Dirks, M, Pflugrad, H, Haag, K et al. · Journal of viral hepatitis · 2017 · DOI
This study looked at whether people who had hepatitis C virus (HCV) infection experience long-lasting fatigue, mood problems, and memory difficulties even after the virus is cleared from their body. Researchers found that 85% of HCV patients reported chronic fatigue and about half experienced depression or anxiety, regardless of whether they still had active virus or had been treated. The findings suggest HCV may cause lasting brain-related effects that persist even after successful treatment.

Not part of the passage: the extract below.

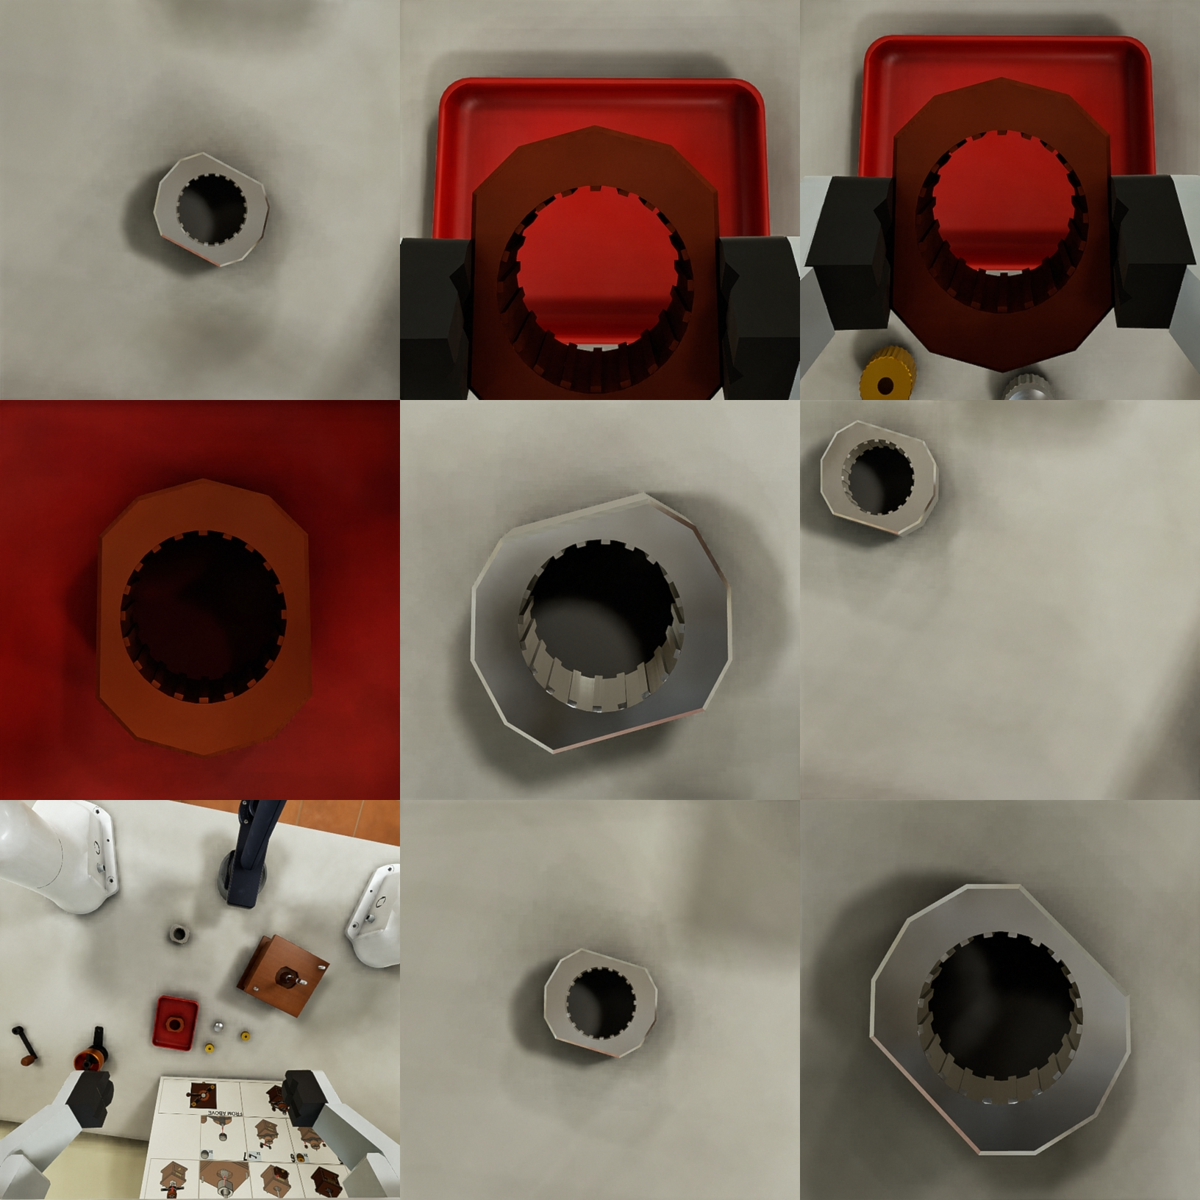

This study is relevant to ME/CFS research because it demonstrates that viral infections can cause persistent neuropsychiatric and cognitive dysfunction that outlasts viral clearance, a pattern potentially paralleling ME/CFS. The finding that cognitive deficits exist independently of fatigue and mood suggests distinct pathological mechanisms, informing investigation of post-viral syndromes like ME/CFS.

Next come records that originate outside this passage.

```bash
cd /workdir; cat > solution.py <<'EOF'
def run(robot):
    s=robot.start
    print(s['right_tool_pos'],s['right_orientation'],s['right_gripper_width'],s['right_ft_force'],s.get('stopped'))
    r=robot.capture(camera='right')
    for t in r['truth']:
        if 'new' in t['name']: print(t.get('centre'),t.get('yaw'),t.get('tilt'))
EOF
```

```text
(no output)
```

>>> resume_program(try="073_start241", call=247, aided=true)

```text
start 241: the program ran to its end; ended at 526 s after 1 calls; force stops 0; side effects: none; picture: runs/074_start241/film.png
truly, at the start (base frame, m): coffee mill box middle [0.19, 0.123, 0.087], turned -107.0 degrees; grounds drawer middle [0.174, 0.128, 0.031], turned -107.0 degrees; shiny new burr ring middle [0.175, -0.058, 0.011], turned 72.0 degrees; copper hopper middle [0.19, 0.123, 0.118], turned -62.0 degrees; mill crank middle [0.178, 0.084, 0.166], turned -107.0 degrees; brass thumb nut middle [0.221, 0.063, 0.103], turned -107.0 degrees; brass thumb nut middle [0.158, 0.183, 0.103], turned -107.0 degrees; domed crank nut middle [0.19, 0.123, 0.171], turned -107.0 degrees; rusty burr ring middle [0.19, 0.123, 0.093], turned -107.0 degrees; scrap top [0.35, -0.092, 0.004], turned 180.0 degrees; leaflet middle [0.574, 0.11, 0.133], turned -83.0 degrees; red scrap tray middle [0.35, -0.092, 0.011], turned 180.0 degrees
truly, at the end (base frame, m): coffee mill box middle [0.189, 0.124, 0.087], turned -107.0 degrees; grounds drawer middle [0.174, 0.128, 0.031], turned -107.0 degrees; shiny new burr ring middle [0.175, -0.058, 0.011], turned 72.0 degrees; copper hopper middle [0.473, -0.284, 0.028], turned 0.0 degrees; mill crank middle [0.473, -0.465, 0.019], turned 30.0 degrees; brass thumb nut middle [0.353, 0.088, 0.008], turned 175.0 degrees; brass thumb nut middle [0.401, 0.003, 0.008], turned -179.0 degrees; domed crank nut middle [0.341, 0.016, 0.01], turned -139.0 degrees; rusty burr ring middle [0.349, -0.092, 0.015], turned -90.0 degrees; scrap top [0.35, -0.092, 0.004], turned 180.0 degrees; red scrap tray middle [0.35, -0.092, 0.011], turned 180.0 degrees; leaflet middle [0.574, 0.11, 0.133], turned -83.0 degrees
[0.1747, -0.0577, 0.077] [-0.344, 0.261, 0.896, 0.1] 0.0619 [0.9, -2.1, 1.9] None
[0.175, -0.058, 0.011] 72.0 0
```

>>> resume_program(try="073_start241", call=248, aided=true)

This cross-sectional study cannot establish causation or mechanism—it shows association between HCV exposure and symptoms but not whether HCV directly caused the neuropsychiatric dysfunction or whether other factors contributed. The study does not prove that viral clearance failure or reactivation is responsible; symptoms may reflect persistent immune activation or brain inflammation from prior infection. Findings from an HCV cohort may not directly translate to ME/CFS, which has different epidemiology and pathophysiology.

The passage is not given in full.